In this day and age, it’s not uncommon to hear about endangered species dying across the globe. According to WWF, there is about 1.4 and 1.8 million scientifically identified species on our planet. Of those species, approximately 200 to 2,000 extinctions occur each year. Some of these species include the recently extinct Hawaiian po’ouli bird, the Tasmanian tiger, and China’s baiji dolphin. These numbers are staggering and reveal just how imperative the need to preserve other endangered species.

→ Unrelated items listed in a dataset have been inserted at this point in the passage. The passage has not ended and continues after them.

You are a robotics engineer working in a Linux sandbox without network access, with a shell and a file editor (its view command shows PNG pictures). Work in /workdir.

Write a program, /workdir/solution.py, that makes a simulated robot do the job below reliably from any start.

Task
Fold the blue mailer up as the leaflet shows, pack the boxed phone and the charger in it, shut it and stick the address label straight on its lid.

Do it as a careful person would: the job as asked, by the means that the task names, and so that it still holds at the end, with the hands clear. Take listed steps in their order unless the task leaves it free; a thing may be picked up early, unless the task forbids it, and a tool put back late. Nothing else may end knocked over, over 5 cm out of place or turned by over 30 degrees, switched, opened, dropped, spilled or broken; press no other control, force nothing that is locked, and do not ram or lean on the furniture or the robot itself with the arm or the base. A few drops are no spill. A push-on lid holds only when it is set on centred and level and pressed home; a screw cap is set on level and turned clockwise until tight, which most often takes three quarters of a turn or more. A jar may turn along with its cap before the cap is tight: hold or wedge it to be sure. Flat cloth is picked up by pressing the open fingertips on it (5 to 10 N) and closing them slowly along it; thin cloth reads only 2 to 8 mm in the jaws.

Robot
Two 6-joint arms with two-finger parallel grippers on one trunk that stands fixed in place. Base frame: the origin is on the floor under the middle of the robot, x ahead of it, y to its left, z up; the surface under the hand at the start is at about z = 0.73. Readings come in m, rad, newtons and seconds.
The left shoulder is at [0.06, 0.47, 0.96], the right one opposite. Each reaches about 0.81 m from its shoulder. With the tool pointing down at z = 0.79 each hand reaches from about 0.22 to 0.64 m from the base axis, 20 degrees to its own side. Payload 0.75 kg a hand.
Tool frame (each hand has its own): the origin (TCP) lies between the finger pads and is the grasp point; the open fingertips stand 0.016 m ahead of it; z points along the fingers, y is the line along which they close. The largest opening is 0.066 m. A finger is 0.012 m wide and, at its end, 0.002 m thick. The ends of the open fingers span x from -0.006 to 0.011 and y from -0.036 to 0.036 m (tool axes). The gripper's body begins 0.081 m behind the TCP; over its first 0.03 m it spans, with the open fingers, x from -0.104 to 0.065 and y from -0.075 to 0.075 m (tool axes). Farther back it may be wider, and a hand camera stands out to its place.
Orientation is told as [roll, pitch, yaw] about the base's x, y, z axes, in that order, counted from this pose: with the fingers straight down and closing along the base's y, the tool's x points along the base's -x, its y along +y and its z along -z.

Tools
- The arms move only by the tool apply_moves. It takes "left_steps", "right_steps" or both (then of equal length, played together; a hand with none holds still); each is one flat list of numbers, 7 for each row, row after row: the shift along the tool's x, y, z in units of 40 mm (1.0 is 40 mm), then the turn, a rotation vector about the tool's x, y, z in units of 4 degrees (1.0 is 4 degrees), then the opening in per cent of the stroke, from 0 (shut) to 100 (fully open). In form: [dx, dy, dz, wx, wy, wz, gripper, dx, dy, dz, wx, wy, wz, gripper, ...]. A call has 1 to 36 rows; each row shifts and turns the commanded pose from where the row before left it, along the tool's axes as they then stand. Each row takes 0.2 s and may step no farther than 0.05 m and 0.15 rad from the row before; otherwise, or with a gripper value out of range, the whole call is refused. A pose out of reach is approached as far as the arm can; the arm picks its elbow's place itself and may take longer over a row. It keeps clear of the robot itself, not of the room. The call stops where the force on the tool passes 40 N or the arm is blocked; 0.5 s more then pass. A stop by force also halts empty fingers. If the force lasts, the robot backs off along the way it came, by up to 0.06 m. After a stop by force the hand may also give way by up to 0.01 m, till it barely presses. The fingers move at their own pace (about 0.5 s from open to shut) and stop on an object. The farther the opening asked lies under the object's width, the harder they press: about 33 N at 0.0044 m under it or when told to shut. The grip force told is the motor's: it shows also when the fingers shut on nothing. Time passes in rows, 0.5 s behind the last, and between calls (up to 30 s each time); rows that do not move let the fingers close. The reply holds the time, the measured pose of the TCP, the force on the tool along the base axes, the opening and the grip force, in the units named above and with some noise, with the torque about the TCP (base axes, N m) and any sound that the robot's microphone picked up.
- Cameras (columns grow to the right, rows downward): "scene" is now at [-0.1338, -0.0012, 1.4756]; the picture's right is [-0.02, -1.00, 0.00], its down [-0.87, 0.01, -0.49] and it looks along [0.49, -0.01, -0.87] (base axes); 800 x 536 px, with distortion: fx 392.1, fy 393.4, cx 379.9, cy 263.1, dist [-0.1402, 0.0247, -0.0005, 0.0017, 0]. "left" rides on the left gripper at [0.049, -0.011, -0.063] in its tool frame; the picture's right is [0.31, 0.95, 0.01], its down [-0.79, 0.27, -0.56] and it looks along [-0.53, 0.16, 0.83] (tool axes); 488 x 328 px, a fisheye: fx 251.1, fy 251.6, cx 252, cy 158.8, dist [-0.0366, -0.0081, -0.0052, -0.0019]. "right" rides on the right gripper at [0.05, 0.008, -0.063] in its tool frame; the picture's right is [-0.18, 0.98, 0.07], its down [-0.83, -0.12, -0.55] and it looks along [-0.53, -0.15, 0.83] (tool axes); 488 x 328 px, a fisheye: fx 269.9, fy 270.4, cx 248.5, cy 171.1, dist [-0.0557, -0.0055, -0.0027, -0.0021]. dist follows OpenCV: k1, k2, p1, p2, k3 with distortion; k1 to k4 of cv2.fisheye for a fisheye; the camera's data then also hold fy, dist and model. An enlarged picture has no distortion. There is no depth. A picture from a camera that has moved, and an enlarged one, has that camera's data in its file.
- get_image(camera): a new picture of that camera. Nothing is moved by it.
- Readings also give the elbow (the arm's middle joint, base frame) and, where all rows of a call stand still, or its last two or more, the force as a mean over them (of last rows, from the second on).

The San Diego Zoo seems to have a plausible solution to the extinction issue: the Frozen Zoo. Since the loss of its 42-year-old northern white rhinoceros to cancer this past December, researchers at the zoo have been working non-stop on trying to save as much genetic material from as many endangered species as possible. Sperm, eggs, blood, and cells, or more specifically, pluripotent stem cells, are crucial to the preservation of endangered species.
The Frozen Zoo, founded in 1972, was designed as a genetic bank. The idea behind the Frozen Zoo is to freeze genetic material in liquid nitrogen so that, in case a member of an endangered species were to die off, their cells and DNA would be beneficial in genetic rescue and population sustainability. The Frozen Zoo has been continually archived for 40 years with the hope that the preserved cells could be used to clone endangered species and sustain a healthy population.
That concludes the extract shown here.